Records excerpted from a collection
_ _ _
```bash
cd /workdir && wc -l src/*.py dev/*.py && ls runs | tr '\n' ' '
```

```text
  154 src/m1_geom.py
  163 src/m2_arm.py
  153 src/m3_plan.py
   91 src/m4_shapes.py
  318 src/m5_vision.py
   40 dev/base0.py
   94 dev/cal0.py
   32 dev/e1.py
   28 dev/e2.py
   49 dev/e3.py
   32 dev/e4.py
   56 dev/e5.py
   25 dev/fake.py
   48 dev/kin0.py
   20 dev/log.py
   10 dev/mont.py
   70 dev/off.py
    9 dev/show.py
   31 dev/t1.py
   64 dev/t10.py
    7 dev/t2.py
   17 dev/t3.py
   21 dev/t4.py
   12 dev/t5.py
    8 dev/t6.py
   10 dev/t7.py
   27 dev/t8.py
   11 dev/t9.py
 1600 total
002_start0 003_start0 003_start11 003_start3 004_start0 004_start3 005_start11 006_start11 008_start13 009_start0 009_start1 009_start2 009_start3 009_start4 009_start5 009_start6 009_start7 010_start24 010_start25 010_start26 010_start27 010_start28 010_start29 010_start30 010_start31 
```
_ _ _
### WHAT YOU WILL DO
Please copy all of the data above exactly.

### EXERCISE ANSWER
```bash
cd /workdir && wc -l src/*.py dev/*.py && ls runs | tr '\n' ' '
```

```text
  154 src/m1_geom.py
  163 src/m2_arm.py
  153 src/m3_plan.py
   91 src/m4_shapes.py
  318 src/m5_vision.py
   40 dev/base0.py
   94 dev/cal0.py
   32 dev/e1.py
   28 dev/e2.py
   49 dev/e3.py
   32 dev/e4.py
   56 dev/e5.py
   25 dev/fake.py
   48 dev/kin0.py
   20 dev/log.py
   10 dev/mont.py
   70 dev/off.py
    9 dev/show.py
   31 dev/t1.py
   64 dev/t10.py
    7 dev/t2.py
   17 dev/t3.py
   21 dev/t4.py
   12 dev/t5.py
    8 dev/t6.py
   10 dev/t7.py
   27 dev/t8.py
   11 dev/t9.py
 1600 total
002_start0 003_start0 003_start11 003_start3 004_start0 004_start3 005_start11 006_start11 008_start13 009_start0 009_start1 009_start2 009_start3 009_start4 009_start5 009_start6 009_start7 010_start24 010_start25 010_start26 010_start27 010_start28 010_start29 010_start30 010_start31 
```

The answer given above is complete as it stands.